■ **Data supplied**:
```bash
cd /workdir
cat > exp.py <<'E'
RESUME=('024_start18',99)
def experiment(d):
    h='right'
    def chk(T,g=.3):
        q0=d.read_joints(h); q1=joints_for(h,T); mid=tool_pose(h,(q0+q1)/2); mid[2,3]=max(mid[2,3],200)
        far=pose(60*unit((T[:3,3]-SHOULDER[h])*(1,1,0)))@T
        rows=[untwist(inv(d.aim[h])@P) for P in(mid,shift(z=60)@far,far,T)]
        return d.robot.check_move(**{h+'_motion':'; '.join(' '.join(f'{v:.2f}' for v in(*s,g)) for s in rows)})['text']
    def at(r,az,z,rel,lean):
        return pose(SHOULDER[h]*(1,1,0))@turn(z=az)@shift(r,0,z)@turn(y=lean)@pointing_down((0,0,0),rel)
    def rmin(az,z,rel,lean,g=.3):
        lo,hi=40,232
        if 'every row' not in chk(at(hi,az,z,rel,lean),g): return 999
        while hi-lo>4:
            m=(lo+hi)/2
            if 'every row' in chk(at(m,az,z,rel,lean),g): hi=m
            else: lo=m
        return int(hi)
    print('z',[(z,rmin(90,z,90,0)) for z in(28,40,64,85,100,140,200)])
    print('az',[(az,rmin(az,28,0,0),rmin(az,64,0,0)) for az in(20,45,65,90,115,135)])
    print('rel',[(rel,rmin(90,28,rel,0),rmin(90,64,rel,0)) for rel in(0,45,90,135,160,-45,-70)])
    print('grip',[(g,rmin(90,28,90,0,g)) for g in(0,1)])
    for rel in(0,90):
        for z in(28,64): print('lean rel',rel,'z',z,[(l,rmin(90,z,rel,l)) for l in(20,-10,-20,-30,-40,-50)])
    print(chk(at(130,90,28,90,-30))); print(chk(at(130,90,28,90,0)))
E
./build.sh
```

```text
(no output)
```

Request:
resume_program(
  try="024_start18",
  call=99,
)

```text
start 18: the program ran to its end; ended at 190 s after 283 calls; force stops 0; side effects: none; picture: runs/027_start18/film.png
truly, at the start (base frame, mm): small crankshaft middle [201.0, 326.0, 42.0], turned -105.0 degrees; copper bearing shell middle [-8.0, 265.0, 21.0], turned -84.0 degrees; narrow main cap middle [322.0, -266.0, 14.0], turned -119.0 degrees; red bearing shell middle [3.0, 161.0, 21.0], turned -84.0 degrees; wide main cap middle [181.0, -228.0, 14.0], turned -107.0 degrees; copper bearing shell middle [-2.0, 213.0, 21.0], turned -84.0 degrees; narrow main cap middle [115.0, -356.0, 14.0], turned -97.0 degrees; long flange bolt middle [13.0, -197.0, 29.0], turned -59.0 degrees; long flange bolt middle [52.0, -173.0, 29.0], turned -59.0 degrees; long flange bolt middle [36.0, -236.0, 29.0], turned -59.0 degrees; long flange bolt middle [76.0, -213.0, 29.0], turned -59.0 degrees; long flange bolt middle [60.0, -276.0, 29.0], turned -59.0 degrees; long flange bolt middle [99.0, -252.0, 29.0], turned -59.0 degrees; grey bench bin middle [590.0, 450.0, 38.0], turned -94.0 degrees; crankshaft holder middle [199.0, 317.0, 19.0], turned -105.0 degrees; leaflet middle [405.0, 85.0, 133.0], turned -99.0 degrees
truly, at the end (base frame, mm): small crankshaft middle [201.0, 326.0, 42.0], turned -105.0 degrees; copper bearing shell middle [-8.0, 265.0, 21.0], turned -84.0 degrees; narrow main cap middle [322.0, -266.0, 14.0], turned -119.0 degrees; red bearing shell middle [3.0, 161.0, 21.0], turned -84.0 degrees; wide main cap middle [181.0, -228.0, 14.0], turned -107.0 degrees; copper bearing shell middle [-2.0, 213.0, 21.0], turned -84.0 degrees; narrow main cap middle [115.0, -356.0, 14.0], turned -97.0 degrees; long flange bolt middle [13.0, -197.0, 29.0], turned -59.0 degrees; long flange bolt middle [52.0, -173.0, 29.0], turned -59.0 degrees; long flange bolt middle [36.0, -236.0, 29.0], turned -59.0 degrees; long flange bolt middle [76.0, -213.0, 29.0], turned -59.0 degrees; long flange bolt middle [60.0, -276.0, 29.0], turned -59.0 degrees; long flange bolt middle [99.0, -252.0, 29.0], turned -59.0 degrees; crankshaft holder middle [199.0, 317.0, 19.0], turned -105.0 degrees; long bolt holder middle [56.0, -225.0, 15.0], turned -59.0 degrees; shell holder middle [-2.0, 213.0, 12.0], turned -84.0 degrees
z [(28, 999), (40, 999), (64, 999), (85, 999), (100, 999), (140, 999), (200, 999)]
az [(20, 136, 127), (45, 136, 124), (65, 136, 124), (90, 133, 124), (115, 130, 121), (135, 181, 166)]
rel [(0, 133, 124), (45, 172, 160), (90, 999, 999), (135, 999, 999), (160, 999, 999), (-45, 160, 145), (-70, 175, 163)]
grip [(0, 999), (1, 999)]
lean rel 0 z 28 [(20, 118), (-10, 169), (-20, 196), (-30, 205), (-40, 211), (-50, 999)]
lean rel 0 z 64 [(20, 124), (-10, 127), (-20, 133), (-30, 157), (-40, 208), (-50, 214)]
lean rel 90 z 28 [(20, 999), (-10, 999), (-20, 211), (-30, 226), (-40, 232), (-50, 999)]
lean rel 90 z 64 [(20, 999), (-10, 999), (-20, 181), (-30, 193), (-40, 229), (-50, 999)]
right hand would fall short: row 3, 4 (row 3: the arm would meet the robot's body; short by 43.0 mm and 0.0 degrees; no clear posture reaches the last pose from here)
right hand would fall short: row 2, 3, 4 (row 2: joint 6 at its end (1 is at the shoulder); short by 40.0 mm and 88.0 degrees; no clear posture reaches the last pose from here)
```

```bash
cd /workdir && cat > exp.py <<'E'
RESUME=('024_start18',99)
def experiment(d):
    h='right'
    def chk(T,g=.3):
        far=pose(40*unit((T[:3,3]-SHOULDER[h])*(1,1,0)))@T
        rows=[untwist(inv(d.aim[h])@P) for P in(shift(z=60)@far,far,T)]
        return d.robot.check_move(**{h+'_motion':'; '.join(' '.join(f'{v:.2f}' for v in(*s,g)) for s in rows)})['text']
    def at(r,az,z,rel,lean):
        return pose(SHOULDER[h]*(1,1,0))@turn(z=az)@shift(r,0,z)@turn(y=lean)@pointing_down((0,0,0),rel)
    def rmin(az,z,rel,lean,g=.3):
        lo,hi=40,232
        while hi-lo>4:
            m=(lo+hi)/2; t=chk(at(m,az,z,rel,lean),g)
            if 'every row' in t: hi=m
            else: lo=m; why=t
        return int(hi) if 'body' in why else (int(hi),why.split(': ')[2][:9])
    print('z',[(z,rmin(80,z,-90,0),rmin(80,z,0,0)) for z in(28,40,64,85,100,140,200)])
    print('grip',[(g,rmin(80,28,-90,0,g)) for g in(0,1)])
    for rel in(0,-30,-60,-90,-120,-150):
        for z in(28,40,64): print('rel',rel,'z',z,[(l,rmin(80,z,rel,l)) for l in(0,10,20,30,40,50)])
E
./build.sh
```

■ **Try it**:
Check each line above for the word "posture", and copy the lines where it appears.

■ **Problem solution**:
right hand would fall short: row 3, 4 (row 3: the arm would meet the robot's body; short by 43.0 mm and 0.0 degrees; no clear posture reaches the last pose from here)
right hand would fall short: row 2, 3, 4 (row 2: joint 6 at its end (1 is at the shoulder); short by 40.0 mm and 88.0 degrees; no clear posture reaches the last pose from here)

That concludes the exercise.